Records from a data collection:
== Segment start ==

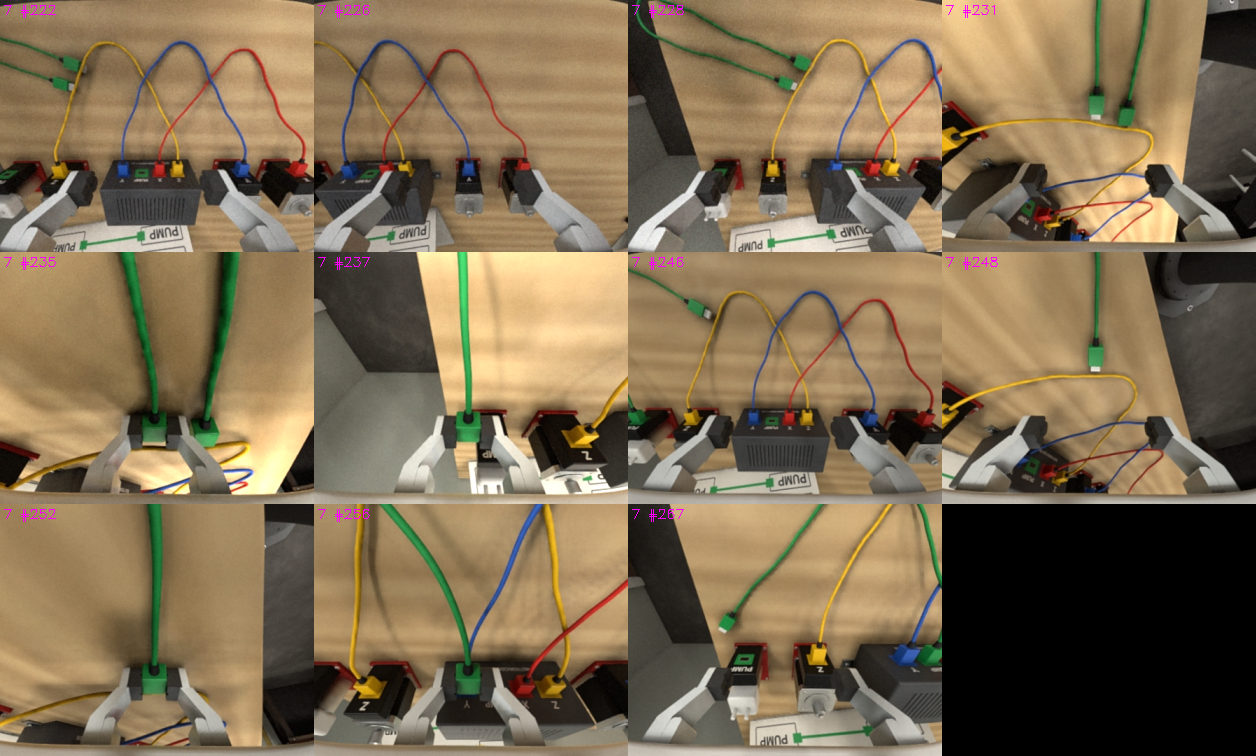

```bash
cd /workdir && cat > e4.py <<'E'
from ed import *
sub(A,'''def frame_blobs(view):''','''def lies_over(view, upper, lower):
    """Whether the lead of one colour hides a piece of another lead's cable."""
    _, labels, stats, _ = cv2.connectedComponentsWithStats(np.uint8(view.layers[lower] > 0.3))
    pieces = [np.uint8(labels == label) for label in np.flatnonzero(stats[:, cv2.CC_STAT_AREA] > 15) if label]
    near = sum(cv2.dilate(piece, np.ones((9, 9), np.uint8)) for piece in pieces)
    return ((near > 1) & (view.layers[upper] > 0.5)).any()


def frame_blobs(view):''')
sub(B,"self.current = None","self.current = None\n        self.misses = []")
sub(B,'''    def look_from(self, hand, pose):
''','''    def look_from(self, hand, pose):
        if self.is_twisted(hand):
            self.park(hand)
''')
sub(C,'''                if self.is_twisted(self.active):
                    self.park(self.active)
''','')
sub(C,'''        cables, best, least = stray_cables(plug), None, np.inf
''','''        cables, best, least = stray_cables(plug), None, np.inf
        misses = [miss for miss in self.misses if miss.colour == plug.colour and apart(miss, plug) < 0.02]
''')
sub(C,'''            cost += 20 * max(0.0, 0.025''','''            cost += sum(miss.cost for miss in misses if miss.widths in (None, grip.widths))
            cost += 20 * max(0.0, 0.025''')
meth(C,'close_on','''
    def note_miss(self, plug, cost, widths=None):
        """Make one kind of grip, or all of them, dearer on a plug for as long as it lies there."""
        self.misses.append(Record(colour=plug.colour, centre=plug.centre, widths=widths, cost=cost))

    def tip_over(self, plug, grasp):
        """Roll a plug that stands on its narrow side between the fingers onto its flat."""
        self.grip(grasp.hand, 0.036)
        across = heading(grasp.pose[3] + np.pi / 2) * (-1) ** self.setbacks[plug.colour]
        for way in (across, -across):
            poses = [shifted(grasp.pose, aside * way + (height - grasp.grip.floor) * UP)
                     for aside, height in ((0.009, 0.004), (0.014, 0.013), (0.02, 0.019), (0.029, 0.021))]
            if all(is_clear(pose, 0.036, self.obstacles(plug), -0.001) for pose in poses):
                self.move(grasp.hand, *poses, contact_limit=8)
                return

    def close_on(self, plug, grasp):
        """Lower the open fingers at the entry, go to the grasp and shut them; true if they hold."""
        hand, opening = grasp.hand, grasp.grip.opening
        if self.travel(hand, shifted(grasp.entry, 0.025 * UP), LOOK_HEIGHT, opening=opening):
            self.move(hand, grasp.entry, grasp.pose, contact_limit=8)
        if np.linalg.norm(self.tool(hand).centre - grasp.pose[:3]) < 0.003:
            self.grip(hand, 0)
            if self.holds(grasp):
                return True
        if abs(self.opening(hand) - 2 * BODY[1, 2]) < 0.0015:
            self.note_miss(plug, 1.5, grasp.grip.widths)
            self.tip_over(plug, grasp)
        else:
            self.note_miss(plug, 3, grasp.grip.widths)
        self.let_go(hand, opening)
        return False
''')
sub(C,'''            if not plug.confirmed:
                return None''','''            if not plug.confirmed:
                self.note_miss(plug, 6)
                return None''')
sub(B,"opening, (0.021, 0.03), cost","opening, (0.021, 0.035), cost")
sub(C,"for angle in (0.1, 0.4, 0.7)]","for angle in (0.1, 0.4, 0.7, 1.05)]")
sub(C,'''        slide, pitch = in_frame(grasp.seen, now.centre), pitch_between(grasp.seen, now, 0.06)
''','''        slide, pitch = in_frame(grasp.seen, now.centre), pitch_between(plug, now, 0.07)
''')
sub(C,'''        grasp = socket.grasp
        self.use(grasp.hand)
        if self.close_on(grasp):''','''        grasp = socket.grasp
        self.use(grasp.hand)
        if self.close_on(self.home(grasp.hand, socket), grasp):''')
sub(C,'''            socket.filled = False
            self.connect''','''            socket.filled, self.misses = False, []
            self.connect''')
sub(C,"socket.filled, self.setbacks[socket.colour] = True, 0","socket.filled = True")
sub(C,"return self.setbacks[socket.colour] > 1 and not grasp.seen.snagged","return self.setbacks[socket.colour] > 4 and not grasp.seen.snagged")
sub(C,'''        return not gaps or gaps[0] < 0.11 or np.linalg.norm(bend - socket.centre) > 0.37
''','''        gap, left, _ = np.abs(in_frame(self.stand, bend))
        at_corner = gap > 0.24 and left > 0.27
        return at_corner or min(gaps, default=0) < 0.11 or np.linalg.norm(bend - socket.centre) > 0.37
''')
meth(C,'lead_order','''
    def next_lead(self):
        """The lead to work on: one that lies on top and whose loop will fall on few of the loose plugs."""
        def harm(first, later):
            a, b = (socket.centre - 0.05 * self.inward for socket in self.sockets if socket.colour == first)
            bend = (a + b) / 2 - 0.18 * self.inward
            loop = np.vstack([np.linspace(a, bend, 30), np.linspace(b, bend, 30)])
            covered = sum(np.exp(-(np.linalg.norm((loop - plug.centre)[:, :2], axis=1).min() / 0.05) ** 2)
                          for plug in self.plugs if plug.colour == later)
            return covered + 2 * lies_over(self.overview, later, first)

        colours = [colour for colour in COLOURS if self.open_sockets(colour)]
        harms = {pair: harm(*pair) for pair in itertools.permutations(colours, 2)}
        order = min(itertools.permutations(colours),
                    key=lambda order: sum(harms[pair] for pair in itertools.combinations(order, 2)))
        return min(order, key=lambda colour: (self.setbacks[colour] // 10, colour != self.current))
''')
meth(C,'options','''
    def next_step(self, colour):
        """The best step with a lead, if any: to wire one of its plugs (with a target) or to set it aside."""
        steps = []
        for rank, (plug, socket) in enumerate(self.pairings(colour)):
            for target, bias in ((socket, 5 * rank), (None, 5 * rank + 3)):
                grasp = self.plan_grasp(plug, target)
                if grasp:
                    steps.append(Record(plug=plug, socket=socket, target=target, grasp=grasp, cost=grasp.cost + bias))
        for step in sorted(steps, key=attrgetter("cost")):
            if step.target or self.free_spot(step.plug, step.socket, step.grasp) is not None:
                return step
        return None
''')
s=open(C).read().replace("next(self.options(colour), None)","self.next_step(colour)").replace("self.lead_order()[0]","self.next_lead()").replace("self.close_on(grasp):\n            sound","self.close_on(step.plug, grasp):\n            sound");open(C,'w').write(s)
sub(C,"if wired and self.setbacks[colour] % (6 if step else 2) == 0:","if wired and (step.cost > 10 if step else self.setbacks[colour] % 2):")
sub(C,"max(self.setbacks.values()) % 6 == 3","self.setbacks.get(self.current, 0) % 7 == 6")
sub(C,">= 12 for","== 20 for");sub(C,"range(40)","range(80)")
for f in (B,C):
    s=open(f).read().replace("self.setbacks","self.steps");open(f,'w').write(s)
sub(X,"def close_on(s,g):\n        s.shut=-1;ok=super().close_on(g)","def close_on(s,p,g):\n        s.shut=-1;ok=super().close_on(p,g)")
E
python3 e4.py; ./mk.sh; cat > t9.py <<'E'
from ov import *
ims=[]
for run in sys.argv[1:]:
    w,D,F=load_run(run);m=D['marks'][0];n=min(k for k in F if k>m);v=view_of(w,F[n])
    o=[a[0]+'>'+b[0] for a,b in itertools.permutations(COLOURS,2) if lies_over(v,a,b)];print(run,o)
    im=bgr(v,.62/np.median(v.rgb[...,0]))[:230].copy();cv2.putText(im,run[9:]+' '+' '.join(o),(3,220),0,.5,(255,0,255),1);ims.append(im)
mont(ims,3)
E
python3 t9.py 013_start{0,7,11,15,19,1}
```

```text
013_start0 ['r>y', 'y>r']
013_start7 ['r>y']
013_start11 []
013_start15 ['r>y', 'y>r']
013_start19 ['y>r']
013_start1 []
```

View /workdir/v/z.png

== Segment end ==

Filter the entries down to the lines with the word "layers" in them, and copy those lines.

    _, labels, stats, _ = cv2.connectedComponentsWithStats(np.uint8(view.layers[lower] > 0.3))
    return ((near > 1) & (view.layers[upper] > 0.5)).any()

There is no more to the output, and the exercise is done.